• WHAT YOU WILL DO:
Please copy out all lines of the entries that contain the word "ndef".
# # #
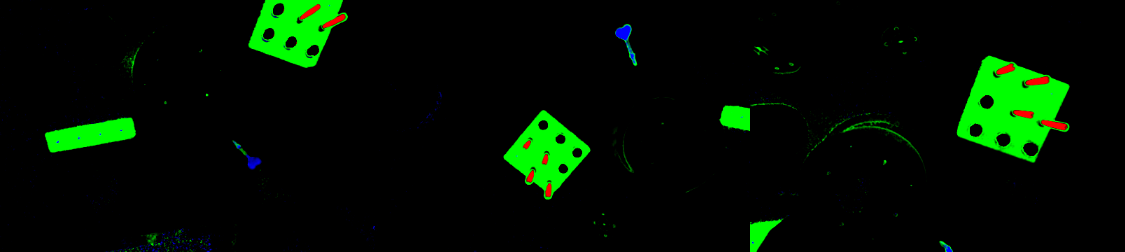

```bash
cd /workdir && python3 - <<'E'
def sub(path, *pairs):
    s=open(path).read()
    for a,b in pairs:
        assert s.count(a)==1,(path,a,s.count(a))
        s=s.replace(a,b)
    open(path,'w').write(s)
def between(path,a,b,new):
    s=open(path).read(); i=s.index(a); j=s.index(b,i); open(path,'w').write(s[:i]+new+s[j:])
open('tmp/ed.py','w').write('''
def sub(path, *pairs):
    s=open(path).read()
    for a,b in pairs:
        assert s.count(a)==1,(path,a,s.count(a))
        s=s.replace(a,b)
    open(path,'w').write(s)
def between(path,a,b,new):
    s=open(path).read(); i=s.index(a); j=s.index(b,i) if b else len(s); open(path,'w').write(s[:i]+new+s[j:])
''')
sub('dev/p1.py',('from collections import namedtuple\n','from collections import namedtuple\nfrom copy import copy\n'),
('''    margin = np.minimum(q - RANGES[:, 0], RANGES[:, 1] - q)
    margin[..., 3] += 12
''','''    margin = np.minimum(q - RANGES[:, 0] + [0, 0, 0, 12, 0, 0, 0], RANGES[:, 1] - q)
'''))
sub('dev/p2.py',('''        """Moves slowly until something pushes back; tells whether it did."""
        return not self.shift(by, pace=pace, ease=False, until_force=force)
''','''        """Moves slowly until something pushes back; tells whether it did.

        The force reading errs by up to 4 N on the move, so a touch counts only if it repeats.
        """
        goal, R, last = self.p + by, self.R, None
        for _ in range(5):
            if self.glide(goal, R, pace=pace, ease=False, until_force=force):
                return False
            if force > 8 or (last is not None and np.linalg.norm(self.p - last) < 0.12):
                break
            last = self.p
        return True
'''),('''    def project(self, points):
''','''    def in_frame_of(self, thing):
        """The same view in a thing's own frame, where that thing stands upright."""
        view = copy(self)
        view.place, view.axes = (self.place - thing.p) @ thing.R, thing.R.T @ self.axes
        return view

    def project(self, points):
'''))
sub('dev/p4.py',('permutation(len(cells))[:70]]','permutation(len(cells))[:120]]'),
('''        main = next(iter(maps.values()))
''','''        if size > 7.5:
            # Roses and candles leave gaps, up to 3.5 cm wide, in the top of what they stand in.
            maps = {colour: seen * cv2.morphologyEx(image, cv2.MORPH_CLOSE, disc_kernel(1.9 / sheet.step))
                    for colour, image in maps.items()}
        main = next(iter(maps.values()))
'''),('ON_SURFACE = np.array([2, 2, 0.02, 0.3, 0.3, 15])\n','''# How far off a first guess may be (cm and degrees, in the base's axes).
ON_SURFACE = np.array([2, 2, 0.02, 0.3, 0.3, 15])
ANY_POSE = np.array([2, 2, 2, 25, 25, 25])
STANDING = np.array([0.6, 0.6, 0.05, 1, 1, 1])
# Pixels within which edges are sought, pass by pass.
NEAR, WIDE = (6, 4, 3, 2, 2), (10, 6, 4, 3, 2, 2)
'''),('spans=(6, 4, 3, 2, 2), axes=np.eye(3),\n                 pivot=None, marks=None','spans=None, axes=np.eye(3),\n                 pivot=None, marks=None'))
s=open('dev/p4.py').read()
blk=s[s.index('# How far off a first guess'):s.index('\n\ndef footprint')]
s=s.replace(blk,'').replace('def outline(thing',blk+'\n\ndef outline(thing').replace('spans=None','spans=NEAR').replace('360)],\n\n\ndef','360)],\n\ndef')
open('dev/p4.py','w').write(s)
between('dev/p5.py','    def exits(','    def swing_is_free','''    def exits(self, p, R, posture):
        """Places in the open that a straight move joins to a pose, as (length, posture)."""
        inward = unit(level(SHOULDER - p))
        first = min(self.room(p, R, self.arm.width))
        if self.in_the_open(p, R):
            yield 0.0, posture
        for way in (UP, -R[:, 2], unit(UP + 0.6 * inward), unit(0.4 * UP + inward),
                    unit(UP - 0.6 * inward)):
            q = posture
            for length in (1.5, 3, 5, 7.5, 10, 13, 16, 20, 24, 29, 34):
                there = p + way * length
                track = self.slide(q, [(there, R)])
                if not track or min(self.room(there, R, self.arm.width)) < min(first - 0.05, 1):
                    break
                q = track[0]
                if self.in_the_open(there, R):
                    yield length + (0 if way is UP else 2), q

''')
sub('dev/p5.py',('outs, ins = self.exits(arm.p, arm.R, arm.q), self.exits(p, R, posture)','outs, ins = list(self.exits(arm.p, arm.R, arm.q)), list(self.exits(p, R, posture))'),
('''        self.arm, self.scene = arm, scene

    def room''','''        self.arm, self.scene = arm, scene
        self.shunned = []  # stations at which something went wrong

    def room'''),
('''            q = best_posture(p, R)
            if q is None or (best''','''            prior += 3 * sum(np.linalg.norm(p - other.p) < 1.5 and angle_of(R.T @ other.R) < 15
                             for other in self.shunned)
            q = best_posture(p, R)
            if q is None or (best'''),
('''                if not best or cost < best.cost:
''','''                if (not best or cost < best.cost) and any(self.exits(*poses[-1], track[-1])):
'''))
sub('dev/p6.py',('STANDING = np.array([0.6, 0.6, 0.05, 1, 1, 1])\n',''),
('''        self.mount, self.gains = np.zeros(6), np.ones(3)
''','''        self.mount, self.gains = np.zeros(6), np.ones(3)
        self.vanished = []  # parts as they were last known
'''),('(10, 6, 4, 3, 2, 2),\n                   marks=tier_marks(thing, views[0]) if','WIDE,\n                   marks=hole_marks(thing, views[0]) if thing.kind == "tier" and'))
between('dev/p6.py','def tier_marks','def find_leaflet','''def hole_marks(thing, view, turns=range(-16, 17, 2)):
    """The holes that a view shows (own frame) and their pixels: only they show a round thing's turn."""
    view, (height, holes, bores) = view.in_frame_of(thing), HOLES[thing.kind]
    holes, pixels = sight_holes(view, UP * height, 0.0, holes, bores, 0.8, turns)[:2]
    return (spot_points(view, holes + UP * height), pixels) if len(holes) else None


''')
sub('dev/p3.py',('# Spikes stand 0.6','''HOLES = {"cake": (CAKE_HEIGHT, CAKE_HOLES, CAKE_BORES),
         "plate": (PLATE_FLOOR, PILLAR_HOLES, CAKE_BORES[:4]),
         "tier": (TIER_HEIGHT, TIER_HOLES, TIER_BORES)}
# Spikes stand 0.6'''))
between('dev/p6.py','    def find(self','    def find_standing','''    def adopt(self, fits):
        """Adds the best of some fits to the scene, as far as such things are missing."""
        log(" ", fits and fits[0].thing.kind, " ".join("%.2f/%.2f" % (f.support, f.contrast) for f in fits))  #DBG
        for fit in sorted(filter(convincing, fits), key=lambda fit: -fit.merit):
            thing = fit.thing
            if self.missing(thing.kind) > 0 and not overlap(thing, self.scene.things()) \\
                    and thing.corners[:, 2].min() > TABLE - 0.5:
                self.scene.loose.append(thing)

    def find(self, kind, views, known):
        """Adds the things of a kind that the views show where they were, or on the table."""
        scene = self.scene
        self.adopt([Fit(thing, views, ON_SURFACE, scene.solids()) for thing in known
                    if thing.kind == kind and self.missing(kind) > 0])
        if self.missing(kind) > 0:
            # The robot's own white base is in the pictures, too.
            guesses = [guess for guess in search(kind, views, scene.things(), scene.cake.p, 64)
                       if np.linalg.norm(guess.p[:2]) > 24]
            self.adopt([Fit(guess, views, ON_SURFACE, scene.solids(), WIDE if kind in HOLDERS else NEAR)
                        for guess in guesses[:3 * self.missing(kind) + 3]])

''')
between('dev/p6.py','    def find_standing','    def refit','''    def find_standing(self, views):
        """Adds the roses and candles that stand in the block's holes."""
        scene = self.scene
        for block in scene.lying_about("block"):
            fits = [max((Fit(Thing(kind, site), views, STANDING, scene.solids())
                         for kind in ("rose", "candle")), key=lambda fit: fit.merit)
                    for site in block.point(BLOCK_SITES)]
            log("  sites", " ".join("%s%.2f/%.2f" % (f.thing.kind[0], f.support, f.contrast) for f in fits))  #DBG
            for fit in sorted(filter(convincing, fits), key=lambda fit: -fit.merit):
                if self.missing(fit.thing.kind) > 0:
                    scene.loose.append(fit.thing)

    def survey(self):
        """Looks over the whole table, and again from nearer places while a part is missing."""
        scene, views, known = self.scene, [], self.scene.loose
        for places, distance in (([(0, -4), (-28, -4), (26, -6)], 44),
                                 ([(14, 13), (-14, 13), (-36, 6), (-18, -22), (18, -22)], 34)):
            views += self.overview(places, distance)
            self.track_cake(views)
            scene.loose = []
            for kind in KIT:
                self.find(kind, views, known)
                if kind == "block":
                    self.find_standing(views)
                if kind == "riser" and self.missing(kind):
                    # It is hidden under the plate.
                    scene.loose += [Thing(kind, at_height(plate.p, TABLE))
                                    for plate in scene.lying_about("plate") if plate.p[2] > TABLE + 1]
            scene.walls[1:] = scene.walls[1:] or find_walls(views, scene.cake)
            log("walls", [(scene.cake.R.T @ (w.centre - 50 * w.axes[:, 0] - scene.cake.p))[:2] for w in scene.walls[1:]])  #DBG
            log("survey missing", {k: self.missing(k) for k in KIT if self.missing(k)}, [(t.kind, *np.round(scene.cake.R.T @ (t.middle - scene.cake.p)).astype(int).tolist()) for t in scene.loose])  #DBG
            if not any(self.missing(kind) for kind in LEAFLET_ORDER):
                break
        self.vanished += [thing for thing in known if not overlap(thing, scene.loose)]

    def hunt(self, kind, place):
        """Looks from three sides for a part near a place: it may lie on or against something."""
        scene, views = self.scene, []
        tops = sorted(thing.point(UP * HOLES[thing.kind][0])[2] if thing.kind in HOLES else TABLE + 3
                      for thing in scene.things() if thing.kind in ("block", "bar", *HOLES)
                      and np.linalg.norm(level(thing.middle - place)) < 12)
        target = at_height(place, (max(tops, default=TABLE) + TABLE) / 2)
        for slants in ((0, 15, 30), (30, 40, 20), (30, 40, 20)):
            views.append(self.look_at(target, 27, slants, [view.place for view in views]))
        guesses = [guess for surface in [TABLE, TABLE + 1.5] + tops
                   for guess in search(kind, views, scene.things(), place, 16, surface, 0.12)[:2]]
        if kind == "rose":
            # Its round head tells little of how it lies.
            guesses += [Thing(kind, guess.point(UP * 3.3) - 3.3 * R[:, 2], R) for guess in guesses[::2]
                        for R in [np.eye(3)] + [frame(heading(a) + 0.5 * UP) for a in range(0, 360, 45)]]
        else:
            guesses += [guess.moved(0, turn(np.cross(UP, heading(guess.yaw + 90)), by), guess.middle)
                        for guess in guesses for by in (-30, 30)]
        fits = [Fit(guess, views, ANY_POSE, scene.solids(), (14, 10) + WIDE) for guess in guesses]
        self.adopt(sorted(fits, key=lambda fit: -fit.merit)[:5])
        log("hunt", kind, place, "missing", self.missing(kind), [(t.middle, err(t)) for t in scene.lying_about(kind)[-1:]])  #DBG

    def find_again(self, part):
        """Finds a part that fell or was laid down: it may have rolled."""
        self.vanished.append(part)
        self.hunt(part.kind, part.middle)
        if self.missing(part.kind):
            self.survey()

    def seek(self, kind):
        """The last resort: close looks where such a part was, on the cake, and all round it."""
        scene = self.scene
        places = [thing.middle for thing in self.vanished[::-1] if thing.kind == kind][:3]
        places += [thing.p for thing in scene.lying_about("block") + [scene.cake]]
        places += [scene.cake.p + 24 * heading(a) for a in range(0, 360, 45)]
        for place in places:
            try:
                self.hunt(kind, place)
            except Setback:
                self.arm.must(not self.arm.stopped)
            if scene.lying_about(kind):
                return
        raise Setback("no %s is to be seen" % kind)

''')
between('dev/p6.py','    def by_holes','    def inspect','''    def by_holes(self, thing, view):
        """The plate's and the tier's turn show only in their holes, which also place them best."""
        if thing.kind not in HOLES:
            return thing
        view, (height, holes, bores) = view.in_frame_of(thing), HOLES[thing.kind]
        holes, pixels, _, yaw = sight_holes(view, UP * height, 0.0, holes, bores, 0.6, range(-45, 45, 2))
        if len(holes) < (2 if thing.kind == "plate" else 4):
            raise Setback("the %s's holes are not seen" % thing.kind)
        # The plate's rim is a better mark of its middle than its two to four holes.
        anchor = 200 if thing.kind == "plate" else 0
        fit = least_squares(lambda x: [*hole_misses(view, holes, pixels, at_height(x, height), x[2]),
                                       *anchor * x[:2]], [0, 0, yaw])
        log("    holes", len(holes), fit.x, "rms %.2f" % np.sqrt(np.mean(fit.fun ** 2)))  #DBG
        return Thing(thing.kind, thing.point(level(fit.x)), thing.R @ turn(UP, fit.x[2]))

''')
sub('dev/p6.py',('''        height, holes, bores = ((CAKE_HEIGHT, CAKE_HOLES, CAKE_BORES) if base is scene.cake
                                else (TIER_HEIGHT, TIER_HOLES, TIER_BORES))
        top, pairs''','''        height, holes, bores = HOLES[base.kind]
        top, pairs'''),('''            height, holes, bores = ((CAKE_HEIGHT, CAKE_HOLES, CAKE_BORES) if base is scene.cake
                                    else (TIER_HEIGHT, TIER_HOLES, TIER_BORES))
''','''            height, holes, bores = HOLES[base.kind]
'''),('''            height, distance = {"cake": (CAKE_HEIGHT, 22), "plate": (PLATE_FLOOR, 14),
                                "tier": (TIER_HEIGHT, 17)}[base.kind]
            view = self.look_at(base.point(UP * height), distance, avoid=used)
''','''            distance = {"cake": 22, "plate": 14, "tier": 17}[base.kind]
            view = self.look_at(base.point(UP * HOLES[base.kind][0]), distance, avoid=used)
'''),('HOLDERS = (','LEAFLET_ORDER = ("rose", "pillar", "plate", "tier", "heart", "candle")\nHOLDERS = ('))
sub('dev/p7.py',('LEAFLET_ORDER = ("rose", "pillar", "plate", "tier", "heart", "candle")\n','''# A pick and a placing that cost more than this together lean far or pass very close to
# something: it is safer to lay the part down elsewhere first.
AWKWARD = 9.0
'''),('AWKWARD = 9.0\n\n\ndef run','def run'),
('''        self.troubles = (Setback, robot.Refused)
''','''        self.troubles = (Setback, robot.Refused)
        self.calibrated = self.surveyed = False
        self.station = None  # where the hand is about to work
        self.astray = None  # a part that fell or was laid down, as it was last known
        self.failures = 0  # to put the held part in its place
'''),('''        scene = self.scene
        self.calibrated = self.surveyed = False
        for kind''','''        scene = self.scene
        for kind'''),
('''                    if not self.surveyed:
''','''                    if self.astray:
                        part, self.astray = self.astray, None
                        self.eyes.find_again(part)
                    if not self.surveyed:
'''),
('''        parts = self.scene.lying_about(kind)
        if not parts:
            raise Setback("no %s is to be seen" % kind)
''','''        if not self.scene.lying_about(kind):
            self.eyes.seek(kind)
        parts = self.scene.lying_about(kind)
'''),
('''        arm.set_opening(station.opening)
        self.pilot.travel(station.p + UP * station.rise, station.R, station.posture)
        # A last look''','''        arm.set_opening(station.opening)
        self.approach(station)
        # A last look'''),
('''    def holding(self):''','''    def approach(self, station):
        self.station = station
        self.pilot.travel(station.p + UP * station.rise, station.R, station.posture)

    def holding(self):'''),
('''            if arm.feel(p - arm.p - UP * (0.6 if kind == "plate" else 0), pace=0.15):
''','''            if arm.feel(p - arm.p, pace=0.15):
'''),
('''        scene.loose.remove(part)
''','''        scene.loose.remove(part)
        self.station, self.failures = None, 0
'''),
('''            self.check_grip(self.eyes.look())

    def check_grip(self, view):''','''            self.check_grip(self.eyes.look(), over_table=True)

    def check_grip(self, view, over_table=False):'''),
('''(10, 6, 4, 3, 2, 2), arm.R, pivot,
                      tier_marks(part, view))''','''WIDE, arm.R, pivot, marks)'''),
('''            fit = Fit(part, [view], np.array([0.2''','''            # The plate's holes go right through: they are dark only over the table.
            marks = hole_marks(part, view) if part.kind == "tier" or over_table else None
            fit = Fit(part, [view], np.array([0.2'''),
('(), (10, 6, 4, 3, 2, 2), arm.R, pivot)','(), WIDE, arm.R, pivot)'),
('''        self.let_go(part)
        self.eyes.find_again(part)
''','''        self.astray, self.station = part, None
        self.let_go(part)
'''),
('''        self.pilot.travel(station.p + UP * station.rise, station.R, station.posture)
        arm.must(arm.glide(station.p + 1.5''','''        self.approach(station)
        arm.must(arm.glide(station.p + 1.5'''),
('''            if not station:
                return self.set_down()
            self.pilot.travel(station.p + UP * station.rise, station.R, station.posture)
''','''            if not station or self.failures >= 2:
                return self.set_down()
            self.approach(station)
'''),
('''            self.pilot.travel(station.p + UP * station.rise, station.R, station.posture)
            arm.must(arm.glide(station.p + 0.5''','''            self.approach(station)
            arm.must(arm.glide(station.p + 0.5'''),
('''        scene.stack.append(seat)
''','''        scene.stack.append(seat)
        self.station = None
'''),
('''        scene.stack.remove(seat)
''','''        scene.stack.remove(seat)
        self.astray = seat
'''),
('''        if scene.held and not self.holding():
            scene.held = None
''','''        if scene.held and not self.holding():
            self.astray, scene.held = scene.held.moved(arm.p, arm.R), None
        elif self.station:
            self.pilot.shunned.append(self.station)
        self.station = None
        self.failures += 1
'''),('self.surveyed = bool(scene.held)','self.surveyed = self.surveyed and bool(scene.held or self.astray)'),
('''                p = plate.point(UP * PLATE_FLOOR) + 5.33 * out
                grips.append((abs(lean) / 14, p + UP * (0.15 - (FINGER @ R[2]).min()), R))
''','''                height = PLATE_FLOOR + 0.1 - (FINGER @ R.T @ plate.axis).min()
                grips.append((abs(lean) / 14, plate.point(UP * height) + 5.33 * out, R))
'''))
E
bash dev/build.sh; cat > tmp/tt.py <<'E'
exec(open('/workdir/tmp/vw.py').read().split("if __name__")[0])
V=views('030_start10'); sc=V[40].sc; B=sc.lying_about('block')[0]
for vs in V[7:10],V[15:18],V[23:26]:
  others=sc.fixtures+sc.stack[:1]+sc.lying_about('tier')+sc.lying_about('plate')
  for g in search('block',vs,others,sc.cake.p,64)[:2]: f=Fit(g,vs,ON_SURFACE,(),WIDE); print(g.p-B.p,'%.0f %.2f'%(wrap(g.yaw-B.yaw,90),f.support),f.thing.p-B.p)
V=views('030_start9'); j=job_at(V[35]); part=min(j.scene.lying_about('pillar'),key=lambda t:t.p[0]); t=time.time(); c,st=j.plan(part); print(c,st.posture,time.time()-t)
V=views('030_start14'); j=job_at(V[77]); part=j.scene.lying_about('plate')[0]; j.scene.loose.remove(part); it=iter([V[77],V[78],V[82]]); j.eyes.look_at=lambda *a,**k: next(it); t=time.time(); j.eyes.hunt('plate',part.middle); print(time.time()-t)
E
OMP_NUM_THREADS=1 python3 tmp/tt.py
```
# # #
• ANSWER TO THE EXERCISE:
blk=s[s.index('# How far off a first guess'):s.index('\n\ndef footprint')]
s=s.replace(blk,'').replace('def outline(thing',blk+'\n\ndef outline(thing').replace('spans=None','spans=NEAR').replace('360)],\n\n\ndef','360)],\n\ndef')
'''),('AWKWARD = 9.0\n\n\ndef run','def run'),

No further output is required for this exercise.